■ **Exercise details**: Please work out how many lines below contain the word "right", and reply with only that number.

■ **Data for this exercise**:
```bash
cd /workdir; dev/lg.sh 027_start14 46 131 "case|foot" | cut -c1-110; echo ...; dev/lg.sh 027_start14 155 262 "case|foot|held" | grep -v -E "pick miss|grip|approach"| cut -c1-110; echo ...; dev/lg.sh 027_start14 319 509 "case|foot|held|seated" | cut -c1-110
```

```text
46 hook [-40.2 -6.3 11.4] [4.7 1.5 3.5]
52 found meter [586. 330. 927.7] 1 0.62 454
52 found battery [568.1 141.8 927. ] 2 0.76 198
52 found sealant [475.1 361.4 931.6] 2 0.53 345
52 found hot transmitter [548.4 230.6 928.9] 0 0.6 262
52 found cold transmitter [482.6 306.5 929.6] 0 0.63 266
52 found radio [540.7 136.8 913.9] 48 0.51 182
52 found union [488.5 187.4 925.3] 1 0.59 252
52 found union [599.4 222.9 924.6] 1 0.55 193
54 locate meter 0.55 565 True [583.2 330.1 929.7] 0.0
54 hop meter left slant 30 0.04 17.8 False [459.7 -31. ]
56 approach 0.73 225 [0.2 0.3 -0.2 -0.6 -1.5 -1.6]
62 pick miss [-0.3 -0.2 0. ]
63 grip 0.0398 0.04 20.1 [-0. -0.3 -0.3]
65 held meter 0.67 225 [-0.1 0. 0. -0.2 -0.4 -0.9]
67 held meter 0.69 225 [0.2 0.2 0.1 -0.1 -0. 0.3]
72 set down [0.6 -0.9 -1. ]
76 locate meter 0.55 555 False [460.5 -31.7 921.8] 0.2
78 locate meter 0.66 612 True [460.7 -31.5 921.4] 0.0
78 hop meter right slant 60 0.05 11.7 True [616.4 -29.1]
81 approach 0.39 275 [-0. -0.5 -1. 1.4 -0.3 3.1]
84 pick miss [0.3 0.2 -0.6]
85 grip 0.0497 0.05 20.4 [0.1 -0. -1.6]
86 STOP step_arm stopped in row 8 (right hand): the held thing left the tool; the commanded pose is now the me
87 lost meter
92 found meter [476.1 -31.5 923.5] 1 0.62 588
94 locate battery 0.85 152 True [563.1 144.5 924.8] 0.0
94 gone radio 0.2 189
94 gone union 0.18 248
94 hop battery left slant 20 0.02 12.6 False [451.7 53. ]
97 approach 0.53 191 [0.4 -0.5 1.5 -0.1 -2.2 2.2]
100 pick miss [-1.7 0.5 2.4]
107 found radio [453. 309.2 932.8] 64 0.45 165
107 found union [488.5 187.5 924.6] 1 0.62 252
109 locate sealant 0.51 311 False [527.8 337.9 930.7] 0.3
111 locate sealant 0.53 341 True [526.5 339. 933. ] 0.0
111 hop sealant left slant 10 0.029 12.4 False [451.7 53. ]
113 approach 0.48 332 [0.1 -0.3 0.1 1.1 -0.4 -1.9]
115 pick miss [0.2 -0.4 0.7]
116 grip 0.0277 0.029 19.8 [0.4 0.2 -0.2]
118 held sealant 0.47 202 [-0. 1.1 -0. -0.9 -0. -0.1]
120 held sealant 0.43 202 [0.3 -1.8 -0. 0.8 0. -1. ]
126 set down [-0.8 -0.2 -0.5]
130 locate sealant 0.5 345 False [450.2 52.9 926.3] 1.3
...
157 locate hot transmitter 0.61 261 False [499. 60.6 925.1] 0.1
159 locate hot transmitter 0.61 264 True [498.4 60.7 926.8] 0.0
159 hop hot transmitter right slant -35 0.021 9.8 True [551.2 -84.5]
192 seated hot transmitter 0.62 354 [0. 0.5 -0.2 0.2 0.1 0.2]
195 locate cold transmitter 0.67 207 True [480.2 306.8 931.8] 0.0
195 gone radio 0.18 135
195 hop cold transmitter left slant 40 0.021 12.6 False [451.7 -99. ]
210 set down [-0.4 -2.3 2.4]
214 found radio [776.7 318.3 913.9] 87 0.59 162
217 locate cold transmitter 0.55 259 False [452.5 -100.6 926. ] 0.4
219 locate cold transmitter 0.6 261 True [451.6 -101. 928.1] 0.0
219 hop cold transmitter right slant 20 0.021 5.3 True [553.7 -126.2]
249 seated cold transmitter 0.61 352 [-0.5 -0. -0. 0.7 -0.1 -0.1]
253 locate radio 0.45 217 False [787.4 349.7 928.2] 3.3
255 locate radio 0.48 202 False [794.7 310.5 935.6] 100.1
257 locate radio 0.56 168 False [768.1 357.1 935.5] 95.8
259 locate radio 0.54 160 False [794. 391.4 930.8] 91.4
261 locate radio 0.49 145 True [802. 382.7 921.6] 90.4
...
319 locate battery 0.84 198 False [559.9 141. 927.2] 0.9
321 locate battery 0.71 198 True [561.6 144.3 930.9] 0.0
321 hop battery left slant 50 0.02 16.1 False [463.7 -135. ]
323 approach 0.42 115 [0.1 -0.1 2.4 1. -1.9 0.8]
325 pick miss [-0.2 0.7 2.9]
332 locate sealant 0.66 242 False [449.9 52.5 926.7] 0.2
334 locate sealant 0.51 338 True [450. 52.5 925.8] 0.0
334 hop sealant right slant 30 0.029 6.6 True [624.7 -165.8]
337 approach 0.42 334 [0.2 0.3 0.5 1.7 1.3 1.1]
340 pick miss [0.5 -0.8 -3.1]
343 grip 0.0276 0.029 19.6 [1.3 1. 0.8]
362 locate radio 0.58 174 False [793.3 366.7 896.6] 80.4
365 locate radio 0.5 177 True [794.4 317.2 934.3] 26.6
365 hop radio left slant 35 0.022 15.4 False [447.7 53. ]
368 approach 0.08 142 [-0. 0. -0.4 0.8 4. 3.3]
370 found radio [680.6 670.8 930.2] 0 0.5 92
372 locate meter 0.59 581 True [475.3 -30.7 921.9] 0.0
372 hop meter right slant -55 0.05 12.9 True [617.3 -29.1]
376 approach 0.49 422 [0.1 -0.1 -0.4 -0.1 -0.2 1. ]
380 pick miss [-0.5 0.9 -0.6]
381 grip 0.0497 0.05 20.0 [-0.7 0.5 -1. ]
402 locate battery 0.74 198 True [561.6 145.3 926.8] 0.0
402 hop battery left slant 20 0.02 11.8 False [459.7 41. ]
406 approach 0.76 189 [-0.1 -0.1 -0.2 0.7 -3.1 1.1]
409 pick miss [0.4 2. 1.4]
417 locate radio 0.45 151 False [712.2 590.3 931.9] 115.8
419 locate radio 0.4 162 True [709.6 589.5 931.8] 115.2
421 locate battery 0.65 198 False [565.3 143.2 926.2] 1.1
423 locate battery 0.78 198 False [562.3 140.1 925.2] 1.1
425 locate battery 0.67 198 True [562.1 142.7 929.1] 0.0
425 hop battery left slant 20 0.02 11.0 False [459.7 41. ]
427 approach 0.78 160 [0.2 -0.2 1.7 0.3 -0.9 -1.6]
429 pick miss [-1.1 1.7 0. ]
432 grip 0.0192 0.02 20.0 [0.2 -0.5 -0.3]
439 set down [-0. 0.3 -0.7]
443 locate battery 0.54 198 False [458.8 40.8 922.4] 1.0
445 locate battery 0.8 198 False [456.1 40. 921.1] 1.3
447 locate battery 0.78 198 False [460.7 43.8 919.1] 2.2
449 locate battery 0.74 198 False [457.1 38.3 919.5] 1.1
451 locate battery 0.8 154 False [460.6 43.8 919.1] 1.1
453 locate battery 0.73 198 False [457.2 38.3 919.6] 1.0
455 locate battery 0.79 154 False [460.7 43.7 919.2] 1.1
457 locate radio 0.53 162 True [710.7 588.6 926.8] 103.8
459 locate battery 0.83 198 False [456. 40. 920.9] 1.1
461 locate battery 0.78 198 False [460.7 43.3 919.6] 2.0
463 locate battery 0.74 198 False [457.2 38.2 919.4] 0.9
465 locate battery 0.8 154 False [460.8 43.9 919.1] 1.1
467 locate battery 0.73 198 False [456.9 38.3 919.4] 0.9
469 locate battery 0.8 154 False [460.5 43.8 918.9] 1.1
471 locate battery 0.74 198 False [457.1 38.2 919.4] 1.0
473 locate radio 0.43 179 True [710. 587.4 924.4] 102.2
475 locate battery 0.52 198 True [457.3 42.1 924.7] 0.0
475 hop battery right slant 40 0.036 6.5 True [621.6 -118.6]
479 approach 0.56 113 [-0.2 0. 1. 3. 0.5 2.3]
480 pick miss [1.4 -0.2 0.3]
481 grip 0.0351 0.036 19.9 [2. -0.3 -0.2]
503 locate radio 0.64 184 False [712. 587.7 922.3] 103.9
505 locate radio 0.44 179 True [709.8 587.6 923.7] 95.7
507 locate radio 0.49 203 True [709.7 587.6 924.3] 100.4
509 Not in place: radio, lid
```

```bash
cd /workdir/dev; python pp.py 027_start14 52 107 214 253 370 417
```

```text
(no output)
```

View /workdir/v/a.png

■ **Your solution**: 7